Harry Potter and the Methods of Rationality
Page 20
McGonagall looked quite struck. "That's an excellent idea, Mr. Potter. I shall inform the Ministry of it."
That's it, it's official now, they've ratified it in Parliament, everyone in the wizarding world is completely stupid.
"And while I hate to get all PHILOSOPHICAL," Harry desperately tried to lower his voice to something under a shriek, "has anyone thought about the IMPLICATIONS of going back six hours and doing something that changes time which would pretty much DELETE ALL THE PEOPLE AFFECTED and REPLACE THEM WITH DIFFERENT VERSIONS -"
"Oh, you can't change time!" Professor McGonagall interrupted. "Good heavens, Mr. Potter, do you think these would be allowed students if that was possible? What if someone tried to change their test scores?"
Harry took a moment to process this. His hands relaxed, just a little, from their white grip on the hourglass chain. Like he wasn't holding a time machine, just a live nuclear warhead.
"So..." Harry said slowly. "People just find that the universe... happens to be self-consistent, somehow, even though it has time-travel in it. If I and my future self interact then I'll see the same thing as both of me, even though, on my own first run through, my future self is already acting in full knowledge of things that, from my own perspective, haven't happened yet..." Harry's voice trailed off into the inadequacy of English.
"Correct, I think," said Professor McGonagall. "Although wizards are advised to avoid being seen by their past selves. If you're attending two classes at the same time and you need to cross paths with yourself, for example, the first version of you should step aside and close his eyes at a known time - you have a watch already, good - so that the future you can pass. It's all there in the pamphlet."
"Ahahahaa. And what happens when someone ignores that advice?"
Professor McGonagall pursed her lips. "I understand that it can be quite disconcerting."
"And it doesn't, say, create a paradox that destroys the universe."
She smiled tolerantly. "Mr. Potter, I think I'd remember hearing if that had ever happened."
"THAT IS NOT REASSURING! HAVEN'T YOU PEOPLE EVER HEARD OF THE ANTHROPIC PRINCIPLE? AND WHAT IDIOT EVER BUILT ONE OF THESE THINGS FOR THE FIRST TIME?"
Professor McGonagall actually laughed. It was a pleasant, glad sound that seemed surprisingly out of place on that stern face. "You're having another 'you turned into a cat' moment, aren't you, Mr. Potter. You probably don't want to hear this, but it's quite endearingly cute."

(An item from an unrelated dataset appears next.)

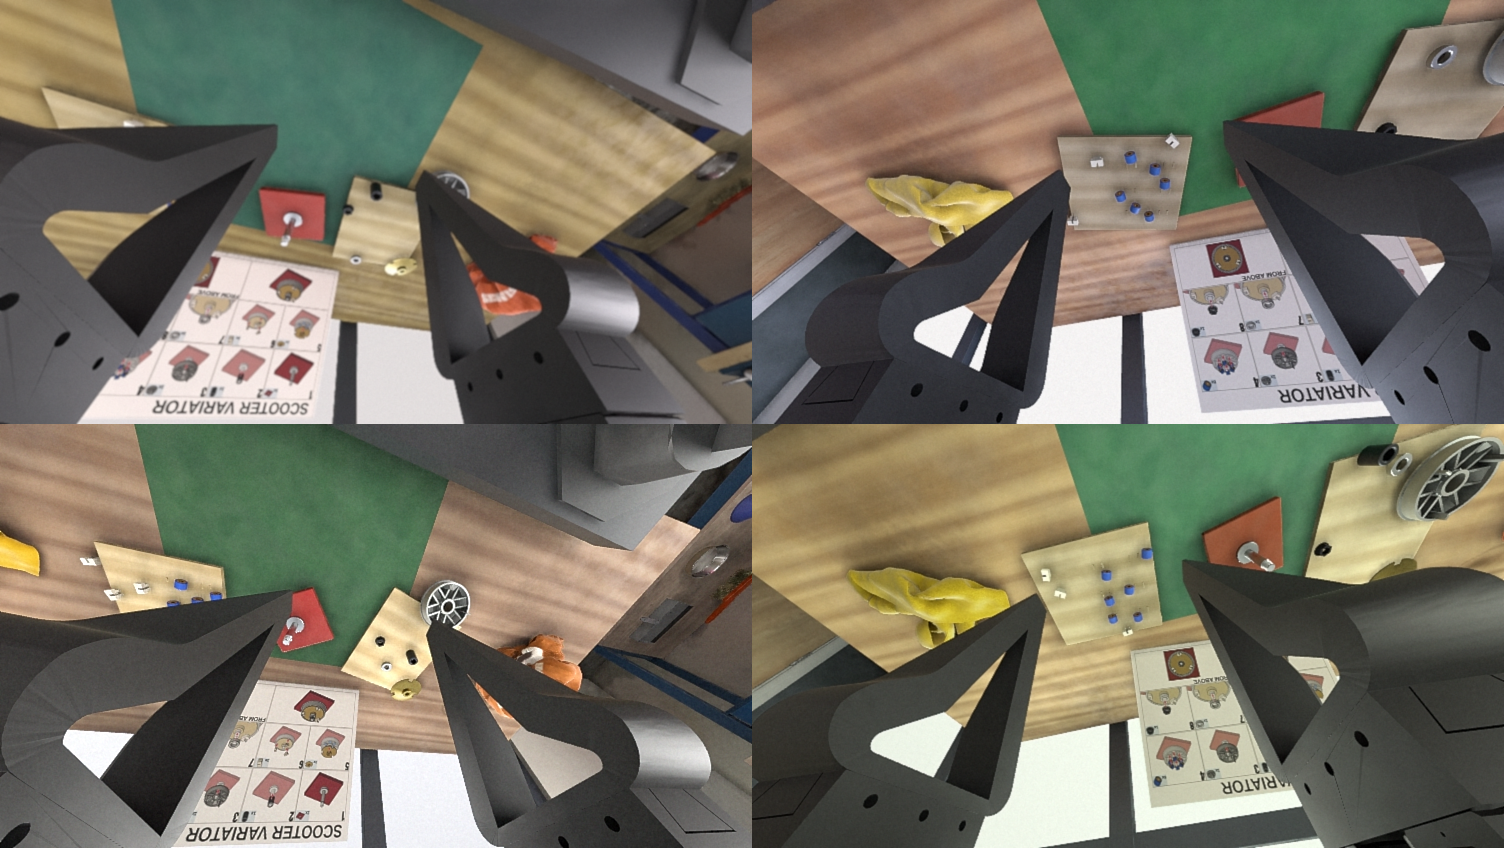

"Turning into a cat doesn't even BEGIN to compare to this. You know right up until this moment I had this awful suppressed thought somewhere in the back of my mind that the only remaining answer was that my whole universe was a computer simulation like in the book Simulacron 3 but now even that is ruled out because this little toy ISN'T TURING COMPUTABLE! A Turing machine could simulate going back into a defined moment of the past and computing a different future from there, an oracle machine could rely on the halting behavior of lower-order machines, but what you're saying is that reality somehow self-consistently computes in one sweep using information that hasn't... happened... yet..."
Realisation struck Harry a pile-driver blow.
It all made sense now. It all finally made sense.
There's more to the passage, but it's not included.